Так или иначе, а он должен был участвовать в этой игре, не имея никаких гарантий.
Множество арестантов, если не большинство, так или иначе давали на это свое согласие. Я, конечно, не говорю о тех, чье согласие было вынуждено пытками, переходящими границу человеческих возможностей. Да, соглашались участвовать. Но делали это по очень разным побуждениям.

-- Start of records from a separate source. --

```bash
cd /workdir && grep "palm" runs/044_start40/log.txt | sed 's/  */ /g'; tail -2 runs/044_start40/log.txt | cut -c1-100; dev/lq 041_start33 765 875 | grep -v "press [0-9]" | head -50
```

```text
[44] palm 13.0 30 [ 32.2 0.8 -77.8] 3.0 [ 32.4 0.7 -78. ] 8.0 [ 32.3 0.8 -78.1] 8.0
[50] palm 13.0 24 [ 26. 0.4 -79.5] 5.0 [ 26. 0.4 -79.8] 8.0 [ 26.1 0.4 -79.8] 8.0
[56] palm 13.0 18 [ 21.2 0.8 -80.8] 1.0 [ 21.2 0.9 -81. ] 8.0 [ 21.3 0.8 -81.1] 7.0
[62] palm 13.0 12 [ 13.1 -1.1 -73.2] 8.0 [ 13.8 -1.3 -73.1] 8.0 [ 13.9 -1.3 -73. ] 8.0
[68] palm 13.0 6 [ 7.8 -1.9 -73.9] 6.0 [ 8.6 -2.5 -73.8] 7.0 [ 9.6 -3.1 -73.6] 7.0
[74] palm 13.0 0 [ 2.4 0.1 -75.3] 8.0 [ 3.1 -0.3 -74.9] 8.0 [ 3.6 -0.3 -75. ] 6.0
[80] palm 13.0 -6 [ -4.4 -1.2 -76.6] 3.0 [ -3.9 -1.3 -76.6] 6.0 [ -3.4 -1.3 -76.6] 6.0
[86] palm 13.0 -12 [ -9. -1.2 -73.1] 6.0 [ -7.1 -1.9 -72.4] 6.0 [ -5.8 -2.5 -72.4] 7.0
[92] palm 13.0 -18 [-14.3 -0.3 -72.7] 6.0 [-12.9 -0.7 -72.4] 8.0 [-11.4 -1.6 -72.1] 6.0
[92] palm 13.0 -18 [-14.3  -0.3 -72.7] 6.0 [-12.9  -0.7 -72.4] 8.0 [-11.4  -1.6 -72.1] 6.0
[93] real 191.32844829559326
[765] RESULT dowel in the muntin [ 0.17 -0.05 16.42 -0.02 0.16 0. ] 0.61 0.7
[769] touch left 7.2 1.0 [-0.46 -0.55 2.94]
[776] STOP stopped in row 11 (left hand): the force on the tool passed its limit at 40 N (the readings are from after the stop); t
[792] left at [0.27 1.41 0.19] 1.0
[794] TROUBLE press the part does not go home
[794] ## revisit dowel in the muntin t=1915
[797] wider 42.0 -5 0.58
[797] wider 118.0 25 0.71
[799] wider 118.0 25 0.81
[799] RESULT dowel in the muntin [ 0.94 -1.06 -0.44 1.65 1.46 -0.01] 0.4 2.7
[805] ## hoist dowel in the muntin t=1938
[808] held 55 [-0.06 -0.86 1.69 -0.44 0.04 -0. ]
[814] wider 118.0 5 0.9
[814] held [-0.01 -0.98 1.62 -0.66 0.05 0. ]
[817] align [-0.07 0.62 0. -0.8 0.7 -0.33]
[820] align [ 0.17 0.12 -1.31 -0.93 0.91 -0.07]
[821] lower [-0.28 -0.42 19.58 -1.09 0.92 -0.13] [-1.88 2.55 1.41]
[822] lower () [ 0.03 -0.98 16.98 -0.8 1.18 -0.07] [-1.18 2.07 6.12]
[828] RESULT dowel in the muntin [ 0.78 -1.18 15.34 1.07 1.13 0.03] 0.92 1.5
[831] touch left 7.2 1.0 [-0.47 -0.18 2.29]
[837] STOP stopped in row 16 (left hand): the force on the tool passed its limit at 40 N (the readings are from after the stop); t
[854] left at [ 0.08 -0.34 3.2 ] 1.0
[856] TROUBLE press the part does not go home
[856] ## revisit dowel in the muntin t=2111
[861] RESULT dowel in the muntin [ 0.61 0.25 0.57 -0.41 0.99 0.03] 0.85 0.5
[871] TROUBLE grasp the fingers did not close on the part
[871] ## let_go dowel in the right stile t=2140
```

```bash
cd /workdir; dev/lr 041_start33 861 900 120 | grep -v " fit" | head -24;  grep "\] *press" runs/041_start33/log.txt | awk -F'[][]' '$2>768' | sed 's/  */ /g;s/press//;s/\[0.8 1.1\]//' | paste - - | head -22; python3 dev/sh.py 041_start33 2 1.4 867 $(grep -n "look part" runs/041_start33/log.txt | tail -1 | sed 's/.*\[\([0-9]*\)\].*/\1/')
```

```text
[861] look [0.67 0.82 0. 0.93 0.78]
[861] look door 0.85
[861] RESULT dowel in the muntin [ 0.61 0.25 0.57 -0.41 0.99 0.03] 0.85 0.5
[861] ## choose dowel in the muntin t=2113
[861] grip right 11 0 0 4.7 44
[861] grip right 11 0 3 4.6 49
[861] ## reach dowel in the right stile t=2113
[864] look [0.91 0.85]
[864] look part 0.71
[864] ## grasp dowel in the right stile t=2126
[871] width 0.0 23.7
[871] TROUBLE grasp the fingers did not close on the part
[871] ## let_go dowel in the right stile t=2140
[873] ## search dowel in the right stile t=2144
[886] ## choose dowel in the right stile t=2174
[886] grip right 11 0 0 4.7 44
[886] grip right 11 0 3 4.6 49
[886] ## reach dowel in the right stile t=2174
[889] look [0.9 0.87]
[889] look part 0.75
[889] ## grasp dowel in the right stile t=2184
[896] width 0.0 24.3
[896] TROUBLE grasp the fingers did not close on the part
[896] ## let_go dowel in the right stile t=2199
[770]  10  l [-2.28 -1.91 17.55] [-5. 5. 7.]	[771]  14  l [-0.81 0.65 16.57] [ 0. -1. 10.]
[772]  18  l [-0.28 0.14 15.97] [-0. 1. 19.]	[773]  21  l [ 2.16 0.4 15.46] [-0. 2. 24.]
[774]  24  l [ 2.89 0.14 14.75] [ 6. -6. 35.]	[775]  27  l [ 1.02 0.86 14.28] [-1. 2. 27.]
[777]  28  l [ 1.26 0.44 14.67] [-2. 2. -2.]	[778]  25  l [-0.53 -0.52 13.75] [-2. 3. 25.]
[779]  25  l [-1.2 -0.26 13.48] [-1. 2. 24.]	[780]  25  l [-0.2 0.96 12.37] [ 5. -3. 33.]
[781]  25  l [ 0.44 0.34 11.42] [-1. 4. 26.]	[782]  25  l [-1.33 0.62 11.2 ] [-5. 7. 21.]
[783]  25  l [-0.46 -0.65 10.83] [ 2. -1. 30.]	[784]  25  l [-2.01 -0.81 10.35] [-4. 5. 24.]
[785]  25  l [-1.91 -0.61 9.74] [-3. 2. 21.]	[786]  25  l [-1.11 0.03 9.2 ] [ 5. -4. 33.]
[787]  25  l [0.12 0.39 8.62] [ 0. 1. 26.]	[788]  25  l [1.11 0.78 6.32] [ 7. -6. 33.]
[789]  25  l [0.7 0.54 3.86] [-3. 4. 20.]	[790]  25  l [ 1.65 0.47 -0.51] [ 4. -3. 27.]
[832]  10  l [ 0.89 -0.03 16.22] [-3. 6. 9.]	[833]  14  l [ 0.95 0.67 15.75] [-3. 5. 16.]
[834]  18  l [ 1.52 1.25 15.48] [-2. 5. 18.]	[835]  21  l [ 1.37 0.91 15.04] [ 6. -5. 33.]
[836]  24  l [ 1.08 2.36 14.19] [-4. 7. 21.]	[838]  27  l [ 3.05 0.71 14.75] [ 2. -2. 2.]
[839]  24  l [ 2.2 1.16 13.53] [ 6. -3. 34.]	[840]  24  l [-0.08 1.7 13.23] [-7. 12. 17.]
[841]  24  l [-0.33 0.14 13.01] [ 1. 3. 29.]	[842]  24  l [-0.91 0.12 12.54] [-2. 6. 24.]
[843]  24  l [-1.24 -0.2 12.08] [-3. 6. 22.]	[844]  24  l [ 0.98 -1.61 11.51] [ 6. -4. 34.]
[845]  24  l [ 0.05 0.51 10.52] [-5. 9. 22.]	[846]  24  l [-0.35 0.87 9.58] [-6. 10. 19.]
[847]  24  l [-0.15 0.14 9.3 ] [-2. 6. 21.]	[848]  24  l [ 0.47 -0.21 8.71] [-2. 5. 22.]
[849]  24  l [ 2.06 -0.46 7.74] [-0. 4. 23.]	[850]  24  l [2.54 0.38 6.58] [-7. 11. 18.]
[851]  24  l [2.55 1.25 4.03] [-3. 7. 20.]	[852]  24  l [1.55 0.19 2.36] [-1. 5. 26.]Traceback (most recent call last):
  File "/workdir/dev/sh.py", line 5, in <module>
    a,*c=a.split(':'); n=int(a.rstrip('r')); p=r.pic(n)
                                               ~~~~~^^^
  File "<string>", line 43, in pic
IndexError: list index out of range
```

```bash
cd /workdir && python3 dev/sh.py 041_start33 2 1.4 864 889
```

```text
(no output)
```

В нашей двадцать девятой камере находился один из ближайших помощников Туполева, Тимофей Петрович Сапрыкин. Это был пожилой, желчный, озлобленный и мрачный человек, нелюдимый, ни с кем почти в камере не разговаривающий. Однажды его привели с допроса ночью, когда вся камера спала и только я, томимый тоской и бессонницей, сидел на нарах и курил. У Сапрыкина было лицо совершенно ошарашенного человека. При всем этом он был целехонек, без каких-либо следов следовательского усердия. Потребность поделиться пережитым была у Сапрыкина, очевидно, настолько сильной, что с него слетела свойственная ему молчаливость. И он обрадовался даже такому малознакомому собеседнику, как я.